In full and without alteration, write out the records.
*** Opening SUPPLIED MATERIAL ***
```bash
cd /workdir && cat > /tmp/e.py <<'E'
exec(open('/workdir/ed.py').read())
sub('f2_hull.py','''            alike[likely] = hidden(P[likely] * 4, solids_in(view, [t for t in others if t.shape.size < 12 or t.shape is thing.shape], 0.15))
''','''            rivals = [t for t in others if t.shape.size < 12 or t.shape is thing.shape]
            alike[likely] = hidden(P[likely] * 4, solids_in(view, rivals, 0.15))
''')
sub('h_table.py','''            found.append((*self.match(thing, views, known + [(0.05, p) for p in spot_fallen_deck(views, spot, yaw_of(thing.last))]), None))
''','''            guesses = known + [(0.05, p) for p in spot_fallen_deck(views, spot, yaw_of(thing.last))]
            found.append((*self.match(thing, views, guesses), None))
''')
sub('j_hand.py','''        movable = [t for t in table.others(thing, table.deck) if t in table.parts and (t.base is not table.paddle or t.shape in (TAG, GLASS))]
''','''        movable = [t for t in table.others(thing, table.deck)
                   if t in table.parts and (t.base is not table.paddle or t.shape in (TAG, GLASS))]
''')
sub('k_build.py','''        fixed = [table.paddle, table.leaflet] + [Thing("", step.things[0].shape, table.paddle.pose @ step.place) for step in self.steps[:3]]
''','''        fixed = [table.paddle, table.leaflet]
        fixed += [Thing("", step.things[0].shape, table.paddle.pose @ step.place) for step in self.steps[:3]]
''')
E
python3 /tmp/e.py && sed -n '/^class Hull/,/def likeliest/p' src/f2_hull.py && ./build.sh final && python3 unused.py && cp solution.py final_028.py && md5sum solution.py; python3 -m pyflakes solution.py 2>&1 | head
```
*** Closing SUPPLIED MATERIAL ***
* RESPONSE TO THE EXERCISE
```bash
cd /workdir && cat > /tmp/e.py <<'E'
exec(open('/workdir/ed.py').read())
sub('f2_hull.py','''            alike[likely] = hidden(P[likely] * 4, solids_in(view, [t for t in others if t.shape.size < 12 or t.shape is thing.shape], 0.15))
''','''            rivals = [t for t in others if t.shape.size < 12 or t.shape is thing.shape]
            alike[likely] = hidden(P[likely] * 4, solids_in(view, rivals, 0.15))
''')
sub('h_table.py','''            found.append((*self.match(thing, views, known + [(0.05, p) for p in spot_fallen_deck(views, spot, yaw_of(thing.last))]), None))
''','''            guesses = known + [(0.05, p) for p in spot_fallen_deck(views, spot, yaw_of(thing.last))]
            found.append((*self.match(thing, views, guesses), None))
''')
sub('j_hand.py','''        movable = [t for t in table.others(thing, table.deck) if t in table.parts and (t.base is not table.paddle or t.shape in (TAG, GLASS))]
''','''        movable = [t for t in table.others(thing, table.deck)
                   if t in table.parts and (t.base is not table.paddle or t.shape in (TAG, GLASS))]
''')
sub('k_build.py','''        fixed = [table.paddle, table.leaflet] + [Thing("", step.things[0].shape, table.paddle.pose @ step.place) for step in self.steps[:3]]
''','''        fixed = [table.paddle, table.leaflet]
        fixed += [Thing("", step.things[0].shape, table.paddle.pose @ step.place) for step in self.steps[:3]]
''')
E
python3 /tmp/e.py && sed -n '/^class Hull/,/def likeliest/p' src/f2_hull.py && ./build.sh final && python3 unused.py && cp solution.py final_028.py && md5sum solution.py; python3 -m pyflakes solution.py 2>&1 | head
```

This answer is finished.